In industry, in my experience, definitely from the top down. That is, a CPU must be architected before it can be designed before it can be implemented.

That said, there have always been small specialist teams who build useful low level things: logic cell libraries, pad libraries, memories, PLLs. There will be low level expertise applied to the design of adders, multipliers and so on.

I do see that for some combination of sufficiently simple design and sufficiently clever designer it's possible to start with an idea and proceed to HDL, which can then be simulated as a way to explore the validity of the idea. I don't think the approach scales up well to complex designs and teams of people - it might be possible, but it has hazards.

The following is only tangentially relevant, but probably worth writing about somewhere...

As an anecdote, the T9000 project was a disaster.
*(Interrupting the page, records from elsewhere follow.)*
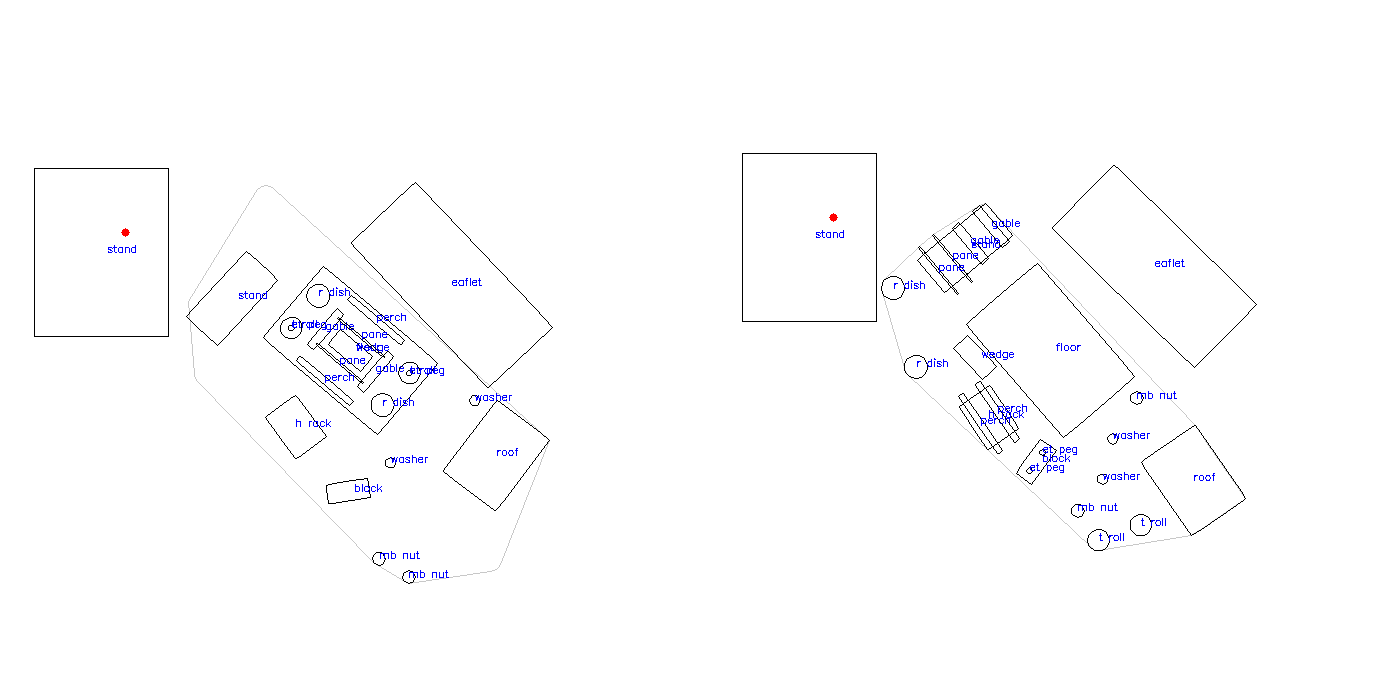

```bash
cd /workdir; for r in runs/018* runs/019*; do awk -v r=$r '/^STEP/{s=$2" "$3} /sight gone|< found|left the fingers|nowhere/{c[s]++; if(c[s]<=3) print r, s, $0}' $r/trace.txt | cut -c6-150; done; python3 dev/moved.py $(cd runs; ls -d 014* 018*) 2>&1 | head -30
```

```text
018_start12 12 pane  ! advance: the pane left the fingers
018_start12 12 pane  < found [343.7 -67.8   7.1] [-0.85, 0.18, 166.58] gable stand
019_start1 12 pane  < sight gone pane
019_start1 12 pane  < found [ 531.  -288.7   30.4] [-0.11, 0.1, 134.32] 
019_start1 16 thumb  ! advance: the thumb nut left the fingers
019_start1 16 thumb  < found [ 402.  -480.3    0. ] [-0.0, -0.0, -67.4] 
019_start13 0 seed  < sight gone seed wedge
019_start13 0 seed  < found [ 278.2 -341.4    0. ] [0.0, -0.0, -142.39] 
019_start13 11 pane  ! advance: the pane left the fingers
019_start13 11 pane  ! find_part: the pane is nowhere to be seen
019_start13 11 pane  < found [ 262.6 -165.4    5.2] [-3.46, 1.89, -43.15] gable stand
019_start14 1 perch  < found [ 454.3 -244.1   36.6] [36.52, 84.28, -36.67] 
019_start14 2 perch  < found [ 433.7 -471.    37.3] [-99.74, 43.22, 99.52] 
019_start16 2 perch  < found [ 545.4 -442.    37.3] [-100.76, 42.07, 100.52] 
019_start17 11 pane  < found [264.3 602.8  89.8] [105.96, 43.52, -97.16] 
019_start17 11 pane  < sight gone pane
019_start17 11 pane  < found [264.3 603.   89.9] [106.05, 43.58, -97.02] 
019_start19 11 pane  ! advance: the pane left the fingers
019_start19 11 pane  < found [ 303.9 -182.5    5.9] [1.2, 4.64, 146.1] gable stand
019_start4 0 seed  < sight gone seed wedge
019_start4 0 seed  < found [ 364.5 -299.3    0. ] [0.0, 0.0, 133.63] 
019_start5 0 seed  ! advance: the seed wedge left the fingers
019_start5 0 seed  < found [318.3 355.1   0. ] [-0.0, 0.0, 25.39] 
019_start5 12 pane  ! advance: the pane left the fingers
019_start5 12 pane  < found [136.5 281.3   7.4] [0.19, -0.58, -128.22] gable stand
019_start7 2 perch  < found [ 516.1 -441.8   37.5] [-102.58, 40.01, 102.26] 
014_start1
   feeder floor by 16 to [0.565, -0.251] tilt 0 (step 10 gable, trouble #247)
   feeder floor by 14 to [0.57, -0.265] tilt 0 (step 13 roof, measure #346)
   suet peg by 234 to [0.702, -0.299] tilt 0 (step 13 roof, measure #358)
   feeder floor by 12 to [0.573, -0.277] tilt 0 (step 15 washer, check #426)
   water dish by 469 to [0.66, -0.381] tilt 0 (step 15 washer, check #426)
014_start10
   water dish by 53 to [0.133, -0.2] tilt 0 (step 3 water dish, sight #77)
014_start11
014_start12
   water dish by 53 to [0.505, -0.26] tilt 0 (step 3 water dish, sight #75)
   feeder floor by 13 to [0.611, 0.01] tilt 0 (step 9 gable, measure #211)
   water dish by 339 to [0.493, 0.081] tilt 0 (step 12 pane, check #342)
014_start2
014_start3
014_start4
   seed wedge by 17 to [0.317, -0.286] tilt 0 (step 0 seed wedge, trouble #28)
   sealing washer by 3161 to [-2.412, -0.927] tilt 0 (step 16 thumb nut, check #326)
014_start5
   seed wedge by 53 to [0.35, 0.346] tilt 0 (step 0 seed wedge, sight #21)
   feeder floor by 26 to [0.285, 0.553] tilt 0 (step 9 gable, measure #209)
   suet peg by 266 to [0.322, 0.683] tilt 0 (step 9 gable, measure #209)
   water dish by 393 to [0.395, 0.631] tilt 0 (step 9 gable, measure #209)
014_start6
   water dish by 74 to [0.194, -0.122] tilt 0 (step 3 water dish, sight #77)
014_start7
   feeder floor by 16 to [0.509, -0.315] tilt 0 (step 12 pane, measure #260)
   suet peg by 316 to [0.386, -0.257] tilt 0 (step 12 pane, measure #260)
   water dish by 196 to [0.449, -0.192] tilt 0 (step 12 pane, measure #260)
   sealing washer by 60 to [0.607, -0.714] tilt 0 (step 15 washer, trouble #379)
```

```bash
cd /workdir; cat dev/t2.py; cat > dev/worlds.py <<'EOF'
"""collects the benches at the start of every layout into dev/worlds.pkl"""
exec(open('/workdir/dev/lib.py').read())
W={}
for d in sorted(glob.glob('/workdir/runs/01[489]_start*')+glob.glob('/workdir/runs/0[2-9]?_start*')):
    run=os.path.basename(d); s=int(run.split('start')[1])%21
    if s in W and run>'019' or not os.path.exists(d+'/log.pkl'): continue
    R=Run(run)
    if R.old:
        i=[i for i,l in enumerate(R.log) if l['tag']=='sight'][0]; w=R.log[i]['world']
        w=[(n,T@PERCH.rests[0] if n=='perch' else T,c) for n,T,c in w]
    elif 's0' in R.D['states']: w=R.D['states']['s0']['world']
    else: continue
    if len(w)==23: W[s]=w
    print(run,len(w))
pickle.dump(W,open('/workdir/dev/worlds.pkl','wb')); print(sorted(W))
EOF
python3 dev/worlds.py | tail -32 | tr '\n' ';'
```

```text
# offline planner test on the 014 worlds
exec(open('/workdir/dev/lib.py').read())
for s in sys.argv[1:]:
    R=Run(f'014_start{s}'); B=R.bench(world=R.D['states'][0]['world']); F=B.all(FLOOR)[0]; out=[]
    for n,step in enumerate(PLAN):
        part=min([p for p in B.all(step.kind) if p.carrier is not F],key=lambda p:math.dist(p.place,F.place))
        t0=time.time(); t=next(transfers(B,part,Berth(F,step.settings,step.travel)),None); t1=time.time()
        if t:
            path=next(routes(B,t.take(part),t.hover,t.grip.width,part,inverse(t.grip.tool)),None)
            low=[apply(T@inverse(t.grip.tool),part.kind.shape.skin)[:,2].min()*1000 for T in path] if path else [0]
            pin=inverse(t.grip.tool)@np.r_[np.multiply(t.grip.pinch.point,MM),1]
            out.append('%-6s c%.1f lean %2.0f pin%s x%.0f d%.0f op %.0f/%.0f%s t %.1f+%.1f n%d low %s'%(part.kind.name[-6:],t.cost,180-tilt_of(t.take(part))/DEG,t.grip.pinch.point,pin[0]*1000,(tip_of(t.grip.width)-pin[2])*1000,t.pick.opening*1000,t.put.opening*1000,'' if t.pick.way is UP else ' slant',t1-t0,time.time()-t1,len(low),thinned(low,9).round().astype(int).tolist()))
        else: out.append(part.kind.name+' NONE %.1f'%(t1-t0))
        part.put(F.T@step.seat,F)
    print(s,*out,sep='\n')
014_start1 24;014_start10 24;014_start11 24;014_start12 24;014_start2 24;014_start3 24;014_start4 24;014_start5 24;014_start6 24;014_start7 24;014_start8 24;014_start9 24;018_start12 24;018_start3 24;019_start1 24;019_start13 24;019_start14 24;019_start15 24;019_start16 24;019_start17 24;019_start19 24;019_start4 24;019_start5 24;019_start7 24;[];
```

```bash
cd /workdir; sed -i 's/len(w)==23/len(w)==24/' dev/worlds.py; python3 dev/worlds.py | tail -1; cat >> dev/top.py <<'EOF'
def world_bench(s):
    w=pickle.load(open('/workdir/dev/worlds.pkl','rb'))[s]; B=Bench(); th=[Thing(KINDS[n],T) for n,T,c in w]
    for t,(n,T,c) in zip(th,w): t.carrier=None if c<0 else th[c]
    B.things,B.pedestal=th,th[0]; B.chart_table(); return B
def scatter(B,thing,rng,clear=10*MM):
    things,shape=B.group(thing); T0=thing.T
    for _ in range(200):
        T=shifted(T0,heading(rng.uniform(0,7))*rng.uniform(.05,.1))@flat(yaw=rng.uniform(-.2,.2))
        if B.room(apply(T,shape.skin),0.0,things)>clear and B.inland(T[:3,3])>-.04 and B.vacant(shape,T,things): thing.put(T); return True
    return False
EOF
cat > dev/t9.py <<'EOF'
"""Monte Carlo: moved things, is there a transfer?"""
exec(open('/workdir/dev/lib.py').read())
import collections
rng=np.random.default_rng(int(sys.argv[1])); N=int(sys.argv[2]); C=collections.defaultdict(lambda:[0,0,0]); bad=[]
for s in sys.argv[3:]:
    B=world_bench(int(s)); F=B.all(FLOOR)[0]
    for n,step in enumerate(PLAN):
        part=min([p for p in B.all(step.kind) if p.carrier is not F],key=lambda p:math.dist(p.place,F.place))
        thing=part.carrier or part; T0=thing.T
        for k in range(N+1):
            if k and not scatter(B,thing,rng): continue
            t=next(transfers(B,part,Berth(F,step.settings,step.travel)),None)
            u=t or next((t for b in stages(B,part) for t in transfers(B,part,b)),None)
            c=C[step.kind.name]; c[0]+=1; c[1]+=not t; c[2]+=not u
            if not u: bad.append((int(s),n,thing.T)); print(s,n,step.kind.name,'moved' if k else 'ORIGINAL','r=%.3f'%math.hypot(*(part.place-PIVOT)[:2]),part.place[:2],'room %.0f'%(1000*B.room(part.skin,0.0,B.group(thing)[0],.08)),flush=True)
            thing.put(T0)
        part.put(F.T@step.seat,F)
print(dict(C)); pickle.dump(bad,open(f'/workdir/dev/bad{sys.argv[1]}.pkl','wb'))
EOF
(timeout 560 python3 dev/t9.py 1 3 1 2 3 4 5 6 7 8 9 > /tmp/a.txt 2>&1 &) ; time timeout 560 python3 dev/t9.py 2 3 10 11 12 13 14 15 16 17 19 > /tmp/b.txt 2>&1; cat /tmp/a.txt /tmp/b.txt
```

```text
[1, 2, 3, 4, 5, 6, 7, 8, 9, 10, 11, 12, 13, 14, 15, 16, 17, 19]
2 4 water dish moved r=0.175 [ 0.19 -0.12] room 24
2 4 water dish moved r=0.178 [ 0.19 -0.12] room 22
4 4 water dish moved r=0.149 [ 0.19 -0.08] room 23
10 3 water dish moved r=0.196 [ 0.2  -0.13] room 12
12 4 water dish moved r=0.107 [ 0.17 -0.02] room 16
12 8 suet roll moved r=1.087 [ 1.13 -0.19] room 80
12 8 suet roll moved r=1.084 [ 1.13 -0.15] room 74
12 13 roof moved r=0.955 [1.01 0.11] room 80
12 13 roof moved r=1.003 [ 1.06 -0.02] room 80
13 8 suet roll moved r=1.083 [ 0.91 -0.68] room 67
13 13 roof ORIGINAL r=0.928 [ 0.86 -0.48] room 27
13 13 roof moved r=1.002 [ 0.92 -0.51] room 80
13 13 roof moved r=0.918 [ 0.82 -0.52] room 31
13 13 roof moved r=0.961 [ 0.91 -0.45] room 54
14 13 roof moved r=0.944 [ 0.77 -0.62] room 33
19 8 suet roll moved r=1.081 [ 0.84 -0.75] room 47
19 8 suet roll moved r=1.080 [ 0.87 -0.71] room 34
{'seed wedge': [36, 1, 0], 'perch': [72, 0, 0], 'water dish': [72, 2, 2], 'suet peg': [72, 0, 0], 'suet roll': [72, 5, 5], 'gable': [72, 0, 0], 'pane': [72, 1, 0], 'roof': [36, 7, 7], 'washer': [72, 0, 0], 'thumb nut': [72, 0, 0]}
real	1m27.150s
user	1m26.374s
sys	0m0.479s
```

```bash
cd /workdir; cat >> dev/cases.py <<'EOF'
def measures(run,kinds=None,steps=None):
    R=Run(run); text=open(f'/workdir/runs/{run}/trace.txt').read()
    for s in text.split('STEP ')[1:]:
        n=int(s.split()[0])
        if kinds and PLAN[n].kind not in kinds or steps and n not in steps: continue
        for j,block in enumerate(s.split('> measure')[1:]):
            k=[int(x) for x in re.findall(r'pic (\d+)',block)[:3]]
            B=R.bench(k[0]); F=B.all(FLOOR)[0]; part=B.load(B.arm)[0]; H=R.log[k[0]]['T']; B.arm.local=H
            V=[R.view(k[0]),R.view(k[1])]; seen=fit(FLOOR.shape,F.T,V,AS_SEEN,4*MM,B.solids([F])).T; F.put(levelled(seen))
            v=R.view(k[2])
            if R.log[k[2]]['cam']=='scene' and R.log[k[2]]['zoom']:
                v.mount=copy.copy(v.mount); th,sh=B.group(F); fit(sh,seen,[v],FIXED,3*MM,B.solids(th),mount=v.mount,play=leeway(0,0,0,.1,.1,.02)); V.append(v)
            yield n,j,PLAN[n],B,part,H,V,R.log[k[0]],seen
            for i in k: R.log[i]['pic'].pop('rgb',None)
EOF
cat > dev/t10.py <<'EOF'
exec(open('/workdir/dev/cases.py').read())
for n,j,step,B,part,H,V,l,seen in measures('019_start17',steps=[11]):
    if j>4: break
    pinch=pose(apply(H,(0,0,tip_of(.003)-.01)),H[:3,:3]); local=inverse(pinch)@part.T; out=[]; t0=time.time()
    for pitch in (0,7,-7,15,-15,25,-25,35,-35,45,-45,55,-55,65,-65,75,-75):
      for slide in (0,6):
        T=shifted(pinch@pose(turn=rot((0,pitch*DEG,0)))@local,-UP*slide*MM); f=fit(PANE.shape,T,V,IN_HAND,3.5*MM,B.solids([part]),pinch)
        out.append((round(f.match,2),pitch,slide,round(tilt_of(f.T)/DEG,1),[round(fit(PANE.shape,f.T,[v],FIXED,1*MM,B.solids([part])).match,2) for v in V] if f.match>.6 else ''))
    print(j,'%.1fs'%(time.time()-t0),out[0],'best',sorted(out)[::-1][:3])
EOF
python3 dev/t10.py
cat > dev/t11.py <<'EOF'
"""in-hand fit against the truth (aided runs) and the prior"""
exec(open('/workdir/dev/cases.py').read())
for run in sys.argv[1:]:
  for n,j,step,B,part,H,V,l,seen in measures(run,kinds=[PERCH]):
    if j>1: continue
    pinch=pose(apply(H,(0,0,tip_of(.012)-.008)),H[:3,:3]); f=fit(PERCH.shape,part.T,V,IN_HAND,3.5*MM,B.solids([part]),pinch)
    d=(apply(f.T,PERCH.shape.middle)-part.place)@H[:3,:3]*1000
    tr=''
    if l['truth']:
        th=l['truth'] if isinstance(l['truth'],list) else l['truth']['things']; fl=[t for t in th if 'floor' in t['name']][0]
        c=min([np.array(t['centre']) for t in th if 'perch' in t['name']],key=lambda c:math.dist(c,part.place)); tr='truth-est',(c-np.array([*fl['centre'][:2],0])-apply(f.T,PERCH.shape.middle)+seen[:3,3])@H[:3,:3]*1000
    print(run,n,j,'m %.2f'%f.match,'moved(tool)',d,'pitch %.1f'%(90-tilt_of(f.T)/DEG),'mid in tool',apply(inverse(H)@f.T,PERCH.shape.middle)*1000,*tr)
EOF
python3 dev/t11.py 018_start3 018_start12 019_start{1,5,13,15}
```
It was broadly architected, and then the design was handled by half a dozen teams of half a dozen people each. All the teams proceeded bottom up, and were not especially experienced. The management was inexperienced too. Each of the component parts had a unique design style and many cell libraries were used. Communication between the parts was one failure point. Timing closure within some parts was near impossible - scratch that, timing analysis was near impossible - and timing between parts was another failure point. We went through at least 8 revisions. The initial vision might have been 50MHz, the target was reduced to 30MHz and I think more, and when the thing eventually almost worked it was 10MHz or less, and several years late. It was much larger than it needed to be for the price point, and at various points was too large for the package and too large for the photoreduction optics.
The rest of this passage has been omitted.